Material Test Certificate (MTC)
ミルシートとは?
ミルシートとは?|材料の品質を証明するための重要書類
ミルシートとは、材料メーカー(製鋼所・圧延メーカーなど)が発行する材料品質証明書のことです。材料の化学成分・機械特性・規格適合性などが記載されており、「その材料が、どの規格・どの品質で製造されたか」を証明する役割を持ちます。

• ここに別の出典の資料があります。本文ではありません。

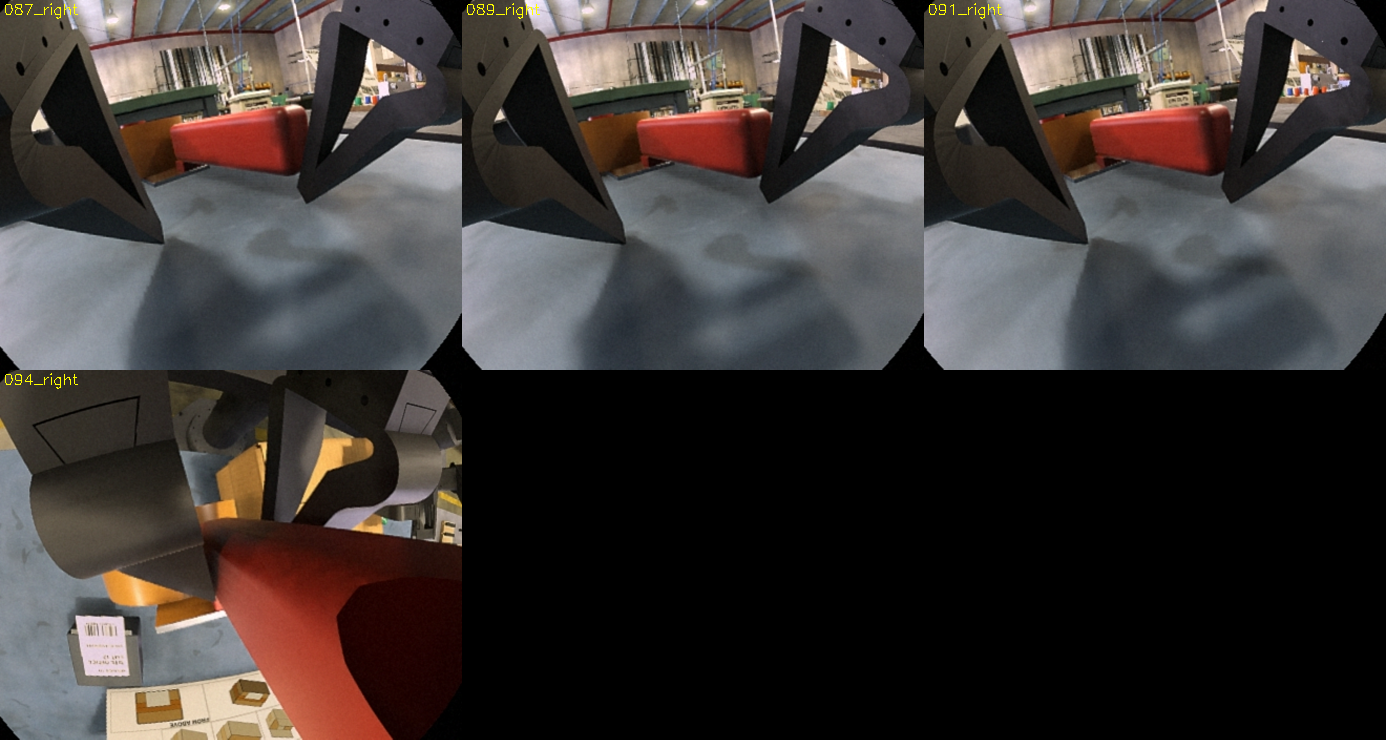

製造業では、品質保証・トレーサビリティ確保に欠かせない書類です。
ミルシートの主な目的
ミルシートの目的は、使用している材料が、指定された規格・品質を満たしていることを証明することです。
材料品質の証明
規格適合(JIS・ASTMなど)の確認
顧客提出用エビデンス
トレーサビリティの確保
監査・品質審査対応
「言った・聞いた」ではなく、書類で証明するために使われます。
ミルシートに記載される主な内容
一般的なミルシートには、次の情報が記載されています。
材料規格(JIS、ASTM、ENなど)
材質記号(例:S45C、SUS304 など)
ヒート番号(溶解番号)
化学成分(C、Si、Mn など)
機械的性質(引張強さ、降伏点、伸び など)
試験方法・試験結果
発行者(メーカー名)・発行日
材料1ロットに対する品質情報がまとまっています。
ヒート番号(溶解番号)の重要性
ミルシートの中でも特に重要なのが、ヒート番号です。
材料ロットを特定できる
不具合発生時に追跡可能
トレーサビリティの起点
製品・材料表示とミルシートのヒート番号が一致していることが重要です。
ミルシートが必要とされる主な場面
品質保証要求のある取引
自動車・航空・医療関連部品
公共工事・インフラ関連
ISO9001対応
海外取引・輸出案件
「ミルシート提出可否」が取引条件になることも珍しくありません。
ミルシートと検査成績書の違い
ミルシート材料メーカーが発行材料そのものの品質証明
検査成績書加工業者・検査機関が発行加工後製品の検査結果
両者は役割が異なる書類です。
ミルシートの注意点
材料サイズや形状が一致し ているか
規格番号・材質記号の確認
ヒート番号の照合
コピー・再発行時の管理
英文ミルシートの有無(海外案件)
提出前の内容確認は必須です。
ミルシート管理でよくある課題
紙管理で探せない
製品と紐づいていない
ロット管理が曖昧
提出依頼に即対応できない
トレーサビリティが弱いと、信頼性低下や対応遅れにつながります。
実務でのミルシート管理ポイント
材料受入時に必ず回収
ヒート番号と製品ロットの紐づけ
電子データでの保管
検索しやすい管理ルール
提出用フォーマットの統一
「必要になってから探す」では遅いのがミルシートです。
ミルシートと品質マネジメント
ミルシートは、次の取り組みと密接に関係します。
トレーサビリティ
ISO9001
品質保証体制
顧客監査対応
品質管理の基礎資料として位置づけられます。
まとめ
ミルシートは、材料の品質を客観的に証明するための重要書類です。製品品質の信頼性は、**「どんな材料を使ったかを証明できるか」**に大きく左右されます。
適切な回収・管理・提出体制を整えることで、品質保証力と顧客信頼を大きく高めることができます。